Sin embargo la realidad del país nos obligaba a tomar decisiones, ya que Ida estaba sumida en la demencia senil, que le comenzó en 2015. Los planes, salir de Venezuela, para que pudiera ser atendida de mejor manera en Italia. Partí yo primero, para abrir camino. En enero de 2020 me despedí de ella, prometiéndole que en un par de meses estaríamos juntos de nuevo.
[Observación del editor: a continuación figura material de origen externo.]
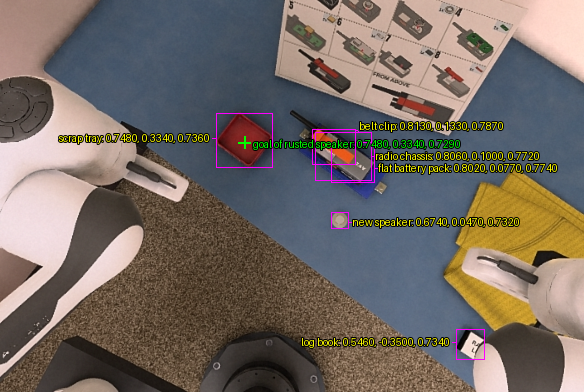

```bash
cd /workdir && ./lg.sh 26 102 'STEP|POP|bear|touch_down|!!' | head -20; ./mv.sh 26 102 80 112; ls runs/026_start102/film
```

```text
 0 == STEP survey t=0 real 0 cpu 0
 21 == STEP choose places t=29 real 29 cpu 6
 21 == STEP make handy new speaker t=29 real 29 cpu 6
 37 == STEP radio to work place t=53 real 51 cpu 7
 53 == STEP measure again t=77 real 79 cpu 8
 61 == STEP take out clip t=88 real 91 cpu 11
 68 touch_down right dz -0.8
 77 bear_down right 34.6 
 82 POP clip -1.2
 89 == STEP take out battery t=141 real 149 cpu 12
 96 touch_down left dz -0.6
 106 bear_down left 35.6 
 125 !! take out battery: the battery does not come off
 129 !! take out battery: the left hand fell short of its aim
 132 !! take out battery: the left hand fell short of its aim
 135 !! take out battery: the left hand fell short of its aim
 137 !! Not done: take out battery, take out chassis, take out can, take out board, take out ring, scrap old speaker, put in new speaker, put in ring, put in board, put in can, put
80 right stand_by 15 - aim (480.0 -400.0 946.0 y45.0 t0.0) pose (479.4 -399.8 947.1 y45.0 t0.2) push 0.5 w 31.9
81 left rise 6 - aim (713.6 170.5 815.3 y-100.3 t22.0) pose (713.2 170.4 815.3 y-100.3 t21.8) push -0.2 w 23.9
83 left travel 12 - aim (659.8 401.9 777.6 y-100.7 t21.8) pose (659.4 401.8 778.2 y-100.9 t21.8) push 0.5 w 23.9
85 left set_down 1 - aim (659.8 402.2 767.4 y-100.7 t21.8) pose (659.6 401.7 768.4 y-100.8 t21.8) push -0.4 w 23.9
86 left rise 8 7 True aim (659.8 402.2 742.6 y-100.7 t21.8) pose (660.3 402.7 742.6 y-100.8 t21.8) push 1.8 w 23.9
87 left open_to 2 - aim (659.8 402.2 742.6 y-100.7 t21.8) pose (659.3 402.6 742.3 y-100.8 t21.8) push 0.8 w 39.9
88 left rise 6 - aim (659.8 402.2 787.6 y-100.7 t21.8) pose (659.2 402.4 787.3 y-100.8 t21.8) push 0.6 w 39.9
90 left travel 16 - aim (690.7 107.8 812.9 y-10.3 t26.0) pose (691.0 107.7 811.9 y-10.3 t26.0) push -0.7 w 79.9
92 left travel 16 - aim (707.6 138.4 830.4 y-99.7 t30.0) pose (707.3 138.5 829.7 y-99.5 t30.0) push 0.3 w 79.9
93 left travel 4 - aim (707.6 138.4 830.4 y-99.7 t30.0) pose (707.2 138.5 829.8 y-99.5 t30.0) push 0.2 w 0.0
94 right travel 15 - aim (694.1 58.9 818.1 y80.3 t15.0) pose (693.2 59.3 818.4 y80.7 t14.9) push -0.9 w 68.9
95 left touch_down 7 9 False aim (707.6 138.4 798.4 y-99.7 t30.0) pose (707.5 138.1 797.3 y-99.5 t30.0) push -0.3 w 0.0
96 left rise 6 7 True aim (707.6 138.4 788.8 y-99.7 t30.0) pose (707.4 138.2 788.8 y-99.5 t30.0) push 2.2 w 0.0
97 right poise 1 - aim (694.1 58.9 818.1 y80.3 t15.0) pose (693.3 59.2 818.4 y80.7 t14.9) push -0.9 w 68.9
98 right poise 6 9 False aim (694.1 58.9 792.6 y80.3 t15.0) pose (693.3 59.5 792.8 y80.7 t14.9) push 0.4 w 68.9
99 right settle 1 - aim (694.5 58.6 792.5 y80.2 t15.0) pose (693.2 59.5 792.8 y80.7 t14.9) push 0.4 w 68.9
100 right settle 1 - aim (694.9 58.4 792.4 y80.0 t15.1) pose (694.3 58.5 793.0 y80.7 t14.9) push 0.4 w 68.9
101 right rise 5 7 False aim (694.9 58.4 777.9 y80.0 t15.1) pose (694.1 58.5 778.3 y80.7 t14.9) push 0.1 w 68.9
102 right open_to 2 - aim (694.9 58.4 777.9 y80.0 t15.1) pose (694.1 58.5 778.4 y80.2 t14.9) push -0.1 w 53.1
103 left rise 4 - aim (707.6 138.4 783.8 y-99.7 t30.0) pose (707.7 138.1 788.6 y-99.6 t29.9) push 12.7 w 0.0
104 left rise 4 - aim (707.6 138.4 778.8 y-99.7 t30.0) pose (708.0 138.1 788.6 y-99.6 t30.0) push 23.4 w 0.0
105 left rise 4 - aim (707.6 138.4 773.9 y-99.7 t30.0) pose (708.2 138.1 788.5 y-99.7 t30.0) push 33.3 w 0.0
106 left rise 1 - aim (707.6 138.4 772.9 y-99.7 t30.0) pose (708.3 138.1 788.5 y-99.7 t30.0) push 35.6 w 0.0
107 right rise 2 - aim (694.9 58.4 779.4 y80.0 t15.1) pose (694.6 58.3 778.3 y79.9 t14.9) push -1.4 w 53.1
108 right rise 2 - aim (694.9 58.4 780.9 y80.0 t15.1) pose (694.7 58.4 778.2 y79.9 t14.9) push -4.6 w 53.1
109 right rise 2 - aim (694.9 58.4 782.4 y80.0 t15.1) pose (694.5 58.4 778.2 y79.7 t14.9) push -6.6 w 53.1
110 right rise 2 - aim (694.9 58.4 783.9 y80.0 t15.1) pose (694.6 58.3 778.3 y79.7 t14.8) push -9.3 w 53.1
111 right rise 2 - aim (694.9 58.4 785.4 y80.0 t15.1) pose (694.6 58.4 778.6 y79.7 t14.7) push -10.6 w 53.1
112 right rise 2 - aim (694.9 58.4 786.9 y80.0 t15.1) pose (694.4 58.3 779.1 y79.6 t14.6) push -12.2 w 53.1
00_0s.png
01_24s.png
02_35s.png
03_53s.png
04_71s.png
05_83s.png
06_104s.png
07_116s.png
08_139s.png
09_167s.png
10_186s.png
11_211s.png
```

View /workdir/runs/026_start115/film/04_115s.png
Pero, nunca falta un pero, salió a la luz el covid-19 y todos los planes se trastocaron. A través de videollamadas podía comprobar el deterioro de la salud de mamma, el día siguiente estaba peor que el anterior. Hasta que su cuerpo se apagó el 15 de diciembre. Ya no pudo más, ya no pudo esperarme más. A diferencia de papá, no pude cumplir la promesa de ayudarla para que tuviera una mejor atención médica y una muerte más digna. Me tuve que conformar en verla morir por Whatsapp vídeo, en el cual sus últimas palabras fueron: “Quiero estar con mi madre”.
Ida, quien dedicó su existencia a la familia, a los hijos, en el cual el sacrificio y el amor hacia su esposo, fabricaron y cimentaron nuestras vidas. Amaba a Venezuela, por todo lo que le había dado, pero especialmente lo más importante, haberle brindado la oportunidad de formar un hogar. Ahora, de nuevo estará con Agostino, tocando acordeón y cantando tangos de Gardel en el cielo, mientras nosotros, aquí en la tierra, honraremos su memoria, siguiendo su ejemplo, que abarcó la inmensidad de su amor como madre. Paz a su alma.